Monday, July 20, 2015

How to Change the World

Once there was a young man who planned to change the world. He could see clearly the things around him that he could improve. He could see bigotry that could be enlightened. He could see hunger that could be served a meal. He could see ignorance that could be educated. He set out to be a doctor, to heal. Or a lawyer, to bring justice. Or a scientist to find new ways of living on the planet without destroying it. He knew he would have to choose. He knew he could not do it all. But he had faith in others. The problems he didn’t tackle others would. Change would come. It was inevitable.

His chosen field had a long apprenticeship. He was good at what he did, and he was flattered and rewarded and coaxed into more and more sophisticated, complicated endeavors. The sense of discovery and achievement was intoxicating. He hardly noticed that he was solving only his employer’s problems, not the world’s.

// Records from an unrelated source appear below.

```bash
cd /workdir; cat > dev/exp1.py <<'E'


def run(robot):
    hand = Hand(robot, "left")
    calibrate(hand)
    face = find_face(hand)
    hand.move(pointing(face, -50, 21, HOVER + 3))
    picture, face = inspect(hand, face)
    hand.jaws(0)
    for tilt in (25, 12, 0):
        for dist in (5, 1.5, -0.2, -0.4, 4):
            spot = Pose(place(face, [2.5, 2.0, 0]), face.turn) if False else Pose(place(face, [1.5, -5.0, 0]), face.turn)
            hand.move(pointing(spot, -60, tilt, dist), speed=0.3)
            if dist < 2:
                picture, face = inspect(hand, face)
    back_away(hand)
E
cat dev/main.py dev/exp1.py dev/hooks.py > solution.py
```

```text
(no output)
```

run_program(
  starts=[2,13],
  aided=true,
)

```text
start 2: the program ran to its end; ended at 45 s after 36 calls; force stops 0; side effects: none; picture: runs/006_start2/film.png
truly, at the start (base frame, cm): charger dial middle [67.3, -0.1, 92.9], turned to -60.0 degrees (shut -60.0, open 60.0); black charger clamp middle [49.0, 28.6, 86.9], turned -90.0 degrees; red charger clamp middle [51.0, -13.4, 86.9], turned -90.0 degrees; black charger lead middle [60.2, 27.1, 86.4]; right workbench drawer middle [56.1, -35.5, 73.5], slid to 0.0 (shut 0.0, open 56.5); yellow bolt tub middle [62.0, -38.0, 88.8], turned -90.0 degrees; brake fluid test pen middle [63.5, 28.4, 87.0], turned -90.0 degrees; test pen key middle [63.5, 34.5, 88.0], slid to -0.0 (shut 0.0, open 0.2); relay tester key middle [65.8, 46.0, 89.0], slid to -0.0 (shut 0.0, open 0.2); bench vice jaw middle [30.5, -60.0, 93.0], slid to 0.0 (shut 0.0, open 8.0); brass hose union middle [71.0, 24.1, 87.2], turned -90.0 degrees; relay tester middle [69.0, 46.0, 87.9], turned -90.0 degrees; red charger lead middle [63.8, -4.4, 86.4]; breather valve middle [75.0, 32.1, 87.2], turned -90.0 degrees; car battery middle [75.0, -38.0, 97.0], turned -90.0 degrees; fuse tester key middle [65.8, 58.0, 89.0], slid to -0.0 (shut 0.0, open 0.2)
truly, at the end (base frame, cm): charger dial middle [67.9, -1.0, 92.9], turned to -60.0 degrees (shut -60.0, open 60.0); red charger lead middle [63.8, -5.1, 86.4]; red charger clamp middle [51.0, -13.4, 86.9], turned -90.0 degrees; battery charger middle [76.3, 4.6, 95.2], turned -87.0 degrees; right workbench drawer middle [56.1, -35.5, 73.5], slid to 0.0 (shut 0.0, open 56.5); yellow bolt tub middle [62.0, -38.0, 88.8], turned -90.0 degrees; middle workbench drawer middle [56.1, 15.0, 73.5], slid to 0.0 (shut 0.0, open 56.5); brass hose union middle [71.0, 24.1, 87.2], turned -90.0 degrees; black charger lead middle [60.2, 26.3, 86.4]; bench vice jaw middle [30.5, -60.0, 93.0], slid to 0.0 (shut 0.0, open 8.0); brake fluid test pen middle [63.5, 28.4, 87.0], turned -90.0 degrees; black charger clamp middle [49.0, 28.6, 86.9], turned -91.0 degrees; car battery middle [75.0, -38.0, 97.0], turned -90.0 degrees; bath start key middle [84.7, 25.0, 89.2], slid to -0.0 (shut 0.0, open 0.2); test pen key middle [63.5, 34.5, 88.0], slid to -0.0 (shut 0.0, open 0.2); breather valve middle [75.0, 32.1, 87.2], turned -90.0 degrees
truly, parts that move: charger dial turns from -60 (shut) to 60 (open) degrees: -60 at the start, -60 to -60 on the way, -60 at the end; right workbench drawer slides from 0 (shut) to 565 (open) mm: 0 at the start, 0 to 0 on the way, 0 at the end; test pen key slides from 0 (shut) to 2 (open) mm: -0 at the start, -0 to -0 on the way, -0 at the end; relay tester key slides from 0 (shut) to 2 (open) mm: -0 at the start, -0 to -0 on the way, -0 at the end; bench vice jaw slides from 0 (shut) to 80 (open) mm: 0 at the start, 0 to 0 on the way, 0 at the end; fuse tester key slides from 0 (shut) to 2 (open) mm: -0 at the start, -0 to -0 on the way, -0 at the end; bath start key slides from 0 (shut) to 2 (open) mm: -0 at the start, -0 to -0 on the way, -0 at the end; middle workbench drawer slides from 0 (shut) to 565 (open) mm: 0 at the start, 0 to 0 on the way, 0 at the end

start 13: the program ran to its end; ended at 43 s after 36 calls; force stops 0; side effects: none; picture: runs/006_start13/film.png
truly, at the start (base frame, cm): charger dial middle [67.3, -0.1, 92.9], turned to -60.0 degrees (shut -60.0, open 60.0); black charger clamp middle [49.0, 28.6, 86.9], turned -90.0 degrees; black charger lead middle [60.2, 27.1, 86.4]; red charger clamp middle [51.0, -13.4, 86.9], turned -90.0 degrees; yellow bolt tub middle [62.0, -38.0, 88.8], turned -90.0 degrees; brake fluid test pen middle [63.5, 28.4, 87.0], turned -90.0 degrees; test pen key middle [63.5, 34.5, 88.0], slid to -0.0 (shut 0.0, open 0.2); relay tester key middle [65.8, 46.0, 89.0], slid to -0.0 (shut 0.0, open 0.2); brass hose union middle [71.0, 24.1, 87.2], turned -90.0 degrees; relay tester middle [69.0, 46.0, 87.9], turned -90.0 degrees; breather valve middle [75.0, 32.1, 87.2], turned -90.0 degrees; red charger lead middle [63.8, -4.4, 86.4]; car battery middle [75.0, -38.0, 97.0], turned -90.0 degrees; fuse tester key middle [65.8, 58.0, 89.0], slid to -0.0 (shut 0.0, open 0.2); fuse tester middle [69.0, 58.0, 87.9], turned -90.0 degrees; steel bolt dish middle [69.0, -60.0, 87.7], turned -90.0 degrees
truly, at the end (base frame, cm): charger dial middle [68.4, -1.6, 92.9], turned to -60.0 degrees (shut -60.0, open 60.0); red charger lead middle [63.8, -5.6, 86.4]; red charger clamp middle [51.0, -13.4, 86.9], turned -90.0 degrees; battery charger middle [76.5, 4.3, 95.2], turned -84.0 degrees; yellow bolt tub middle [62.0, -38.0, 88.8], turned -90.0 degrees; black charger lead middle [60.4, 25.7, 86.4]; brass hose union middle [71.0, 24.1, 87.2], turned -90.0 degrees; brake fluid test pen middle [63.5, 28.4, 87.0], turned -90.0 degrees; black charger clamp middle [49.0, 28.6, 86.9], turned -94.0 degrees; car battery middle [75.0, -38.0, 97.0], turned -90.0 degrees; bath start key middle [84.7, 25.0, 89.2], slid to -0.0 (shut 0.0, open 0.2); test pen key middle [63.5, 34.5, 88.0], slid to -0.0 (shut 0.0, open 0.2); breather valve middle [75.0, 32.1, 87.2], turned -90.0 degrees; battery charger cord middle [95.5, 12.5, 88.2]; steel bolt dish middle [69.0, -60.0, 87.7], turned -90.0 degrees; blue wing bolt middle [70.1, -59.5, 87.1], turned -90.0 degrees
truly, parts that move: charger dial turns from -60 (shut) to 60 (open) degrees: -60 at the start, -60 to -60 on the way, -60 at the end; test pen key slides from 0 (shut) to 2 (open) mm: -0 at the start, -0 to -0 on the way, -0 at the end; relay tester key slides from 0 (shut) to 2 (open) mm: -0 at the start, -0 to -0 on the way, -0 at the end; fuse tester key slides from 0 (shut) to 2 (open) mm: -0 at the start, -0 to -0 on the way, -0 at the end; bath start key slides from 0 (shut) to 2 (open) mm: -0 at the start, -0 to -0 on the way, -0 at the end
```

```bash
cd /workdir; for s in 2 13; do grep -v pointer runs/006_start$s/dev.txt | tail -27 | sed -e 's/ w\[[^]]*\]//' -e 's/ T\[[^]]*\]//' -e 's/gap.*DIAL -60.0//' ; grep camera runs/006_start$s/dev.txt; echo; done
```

He found a mate and had children. He saw the world through a child’s eyes again. He explained it to them and taught them what mattered about the way they would live and work with others. He taught them to want to change the world.

His children grew up and left home and left a hole in his heart. He thought that was the pain he felt, but it was more than that. The loss was of himself. He had not changed the world. He would not. He knew that, suddenly, awfully. It wasn’t his fault, he told himself. He had been naive as a young man. The world was as inexorable and immutable as human nature. He would not make a difference.


As he lay on his deathbed, his wife gone before him, his family gathered in the dim room: his son and his daughter, and his grandchildren, two girls and two boys. The young ones fidgeted and exchanged glances and occasional giggles. Their parents shushed them but they could not impose on them their grief and solemnity. The children knew what was happening, and they did not want it, they loved their grandfather, but they could not for long turn away from themselves and what they planned to do next in the world that was opening up to them in the ways their parents had told them it would.